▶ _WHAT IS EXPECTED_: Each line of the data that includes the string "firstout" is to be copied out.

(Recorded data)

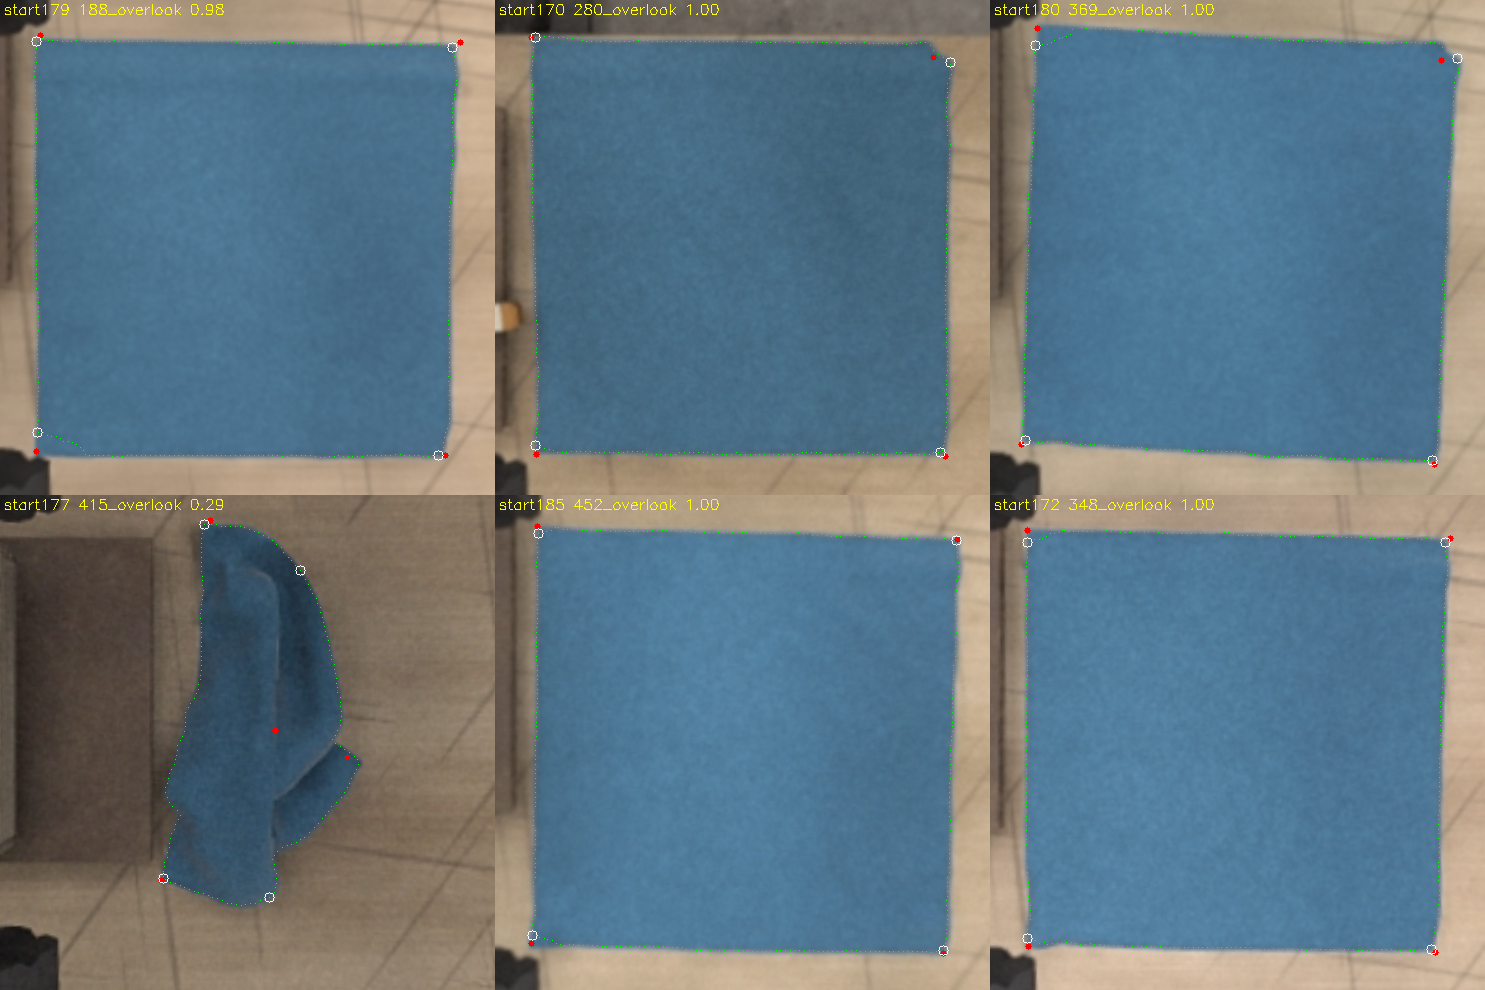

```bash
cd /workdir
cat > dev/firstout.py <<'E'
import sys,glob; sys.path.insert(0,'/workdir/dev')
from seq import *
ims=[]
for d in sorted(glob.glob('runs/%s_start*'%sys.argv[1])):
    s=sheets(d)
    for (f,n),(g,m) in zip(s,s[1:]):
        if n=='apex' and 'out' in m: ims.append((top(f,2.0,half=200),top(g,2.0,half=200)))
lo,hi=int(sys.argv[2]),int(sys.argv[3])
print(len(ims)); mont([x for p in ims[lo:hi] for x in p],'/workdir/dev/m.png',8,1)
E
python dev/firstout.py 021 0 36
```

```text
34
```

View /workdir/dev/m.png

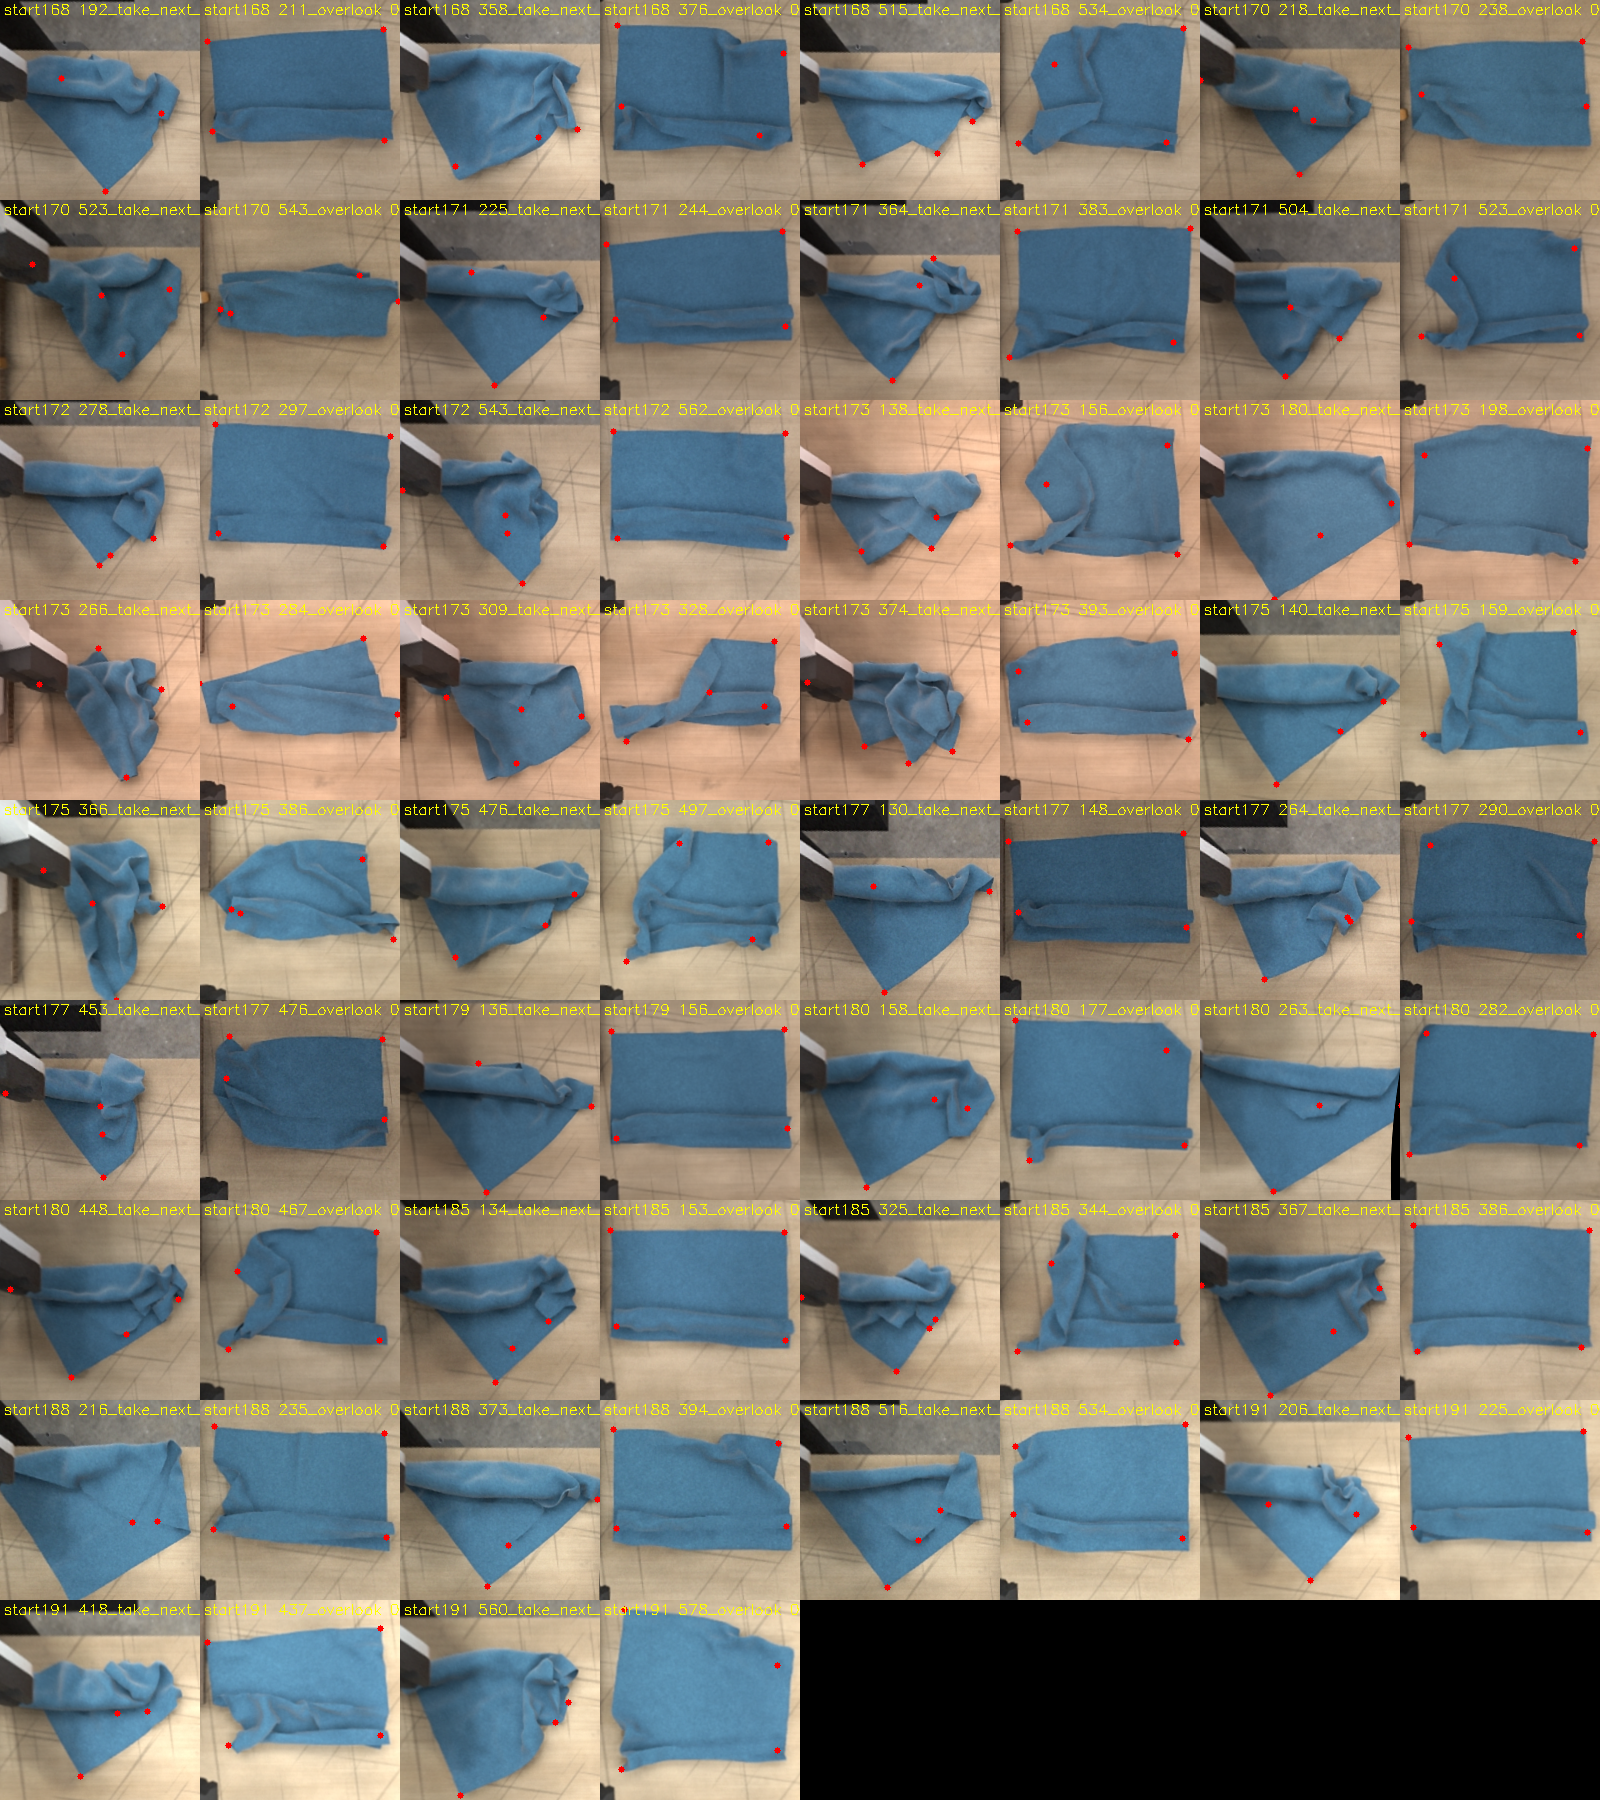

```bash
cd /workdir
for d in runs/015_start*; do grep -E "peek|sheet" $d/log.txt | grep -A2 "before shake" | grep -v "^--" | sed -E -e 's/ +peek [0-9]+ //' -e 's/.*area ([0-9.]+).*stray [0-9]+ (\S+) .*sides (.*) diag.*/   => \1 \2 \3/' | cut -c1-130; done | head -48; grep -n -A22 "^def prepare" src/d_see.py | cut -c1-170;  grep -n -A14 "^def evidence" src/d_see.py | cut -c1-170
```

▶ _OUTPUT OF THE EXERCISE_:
cat > dev/firstout.py <<'E'
python dev/firstout.py 021 0 36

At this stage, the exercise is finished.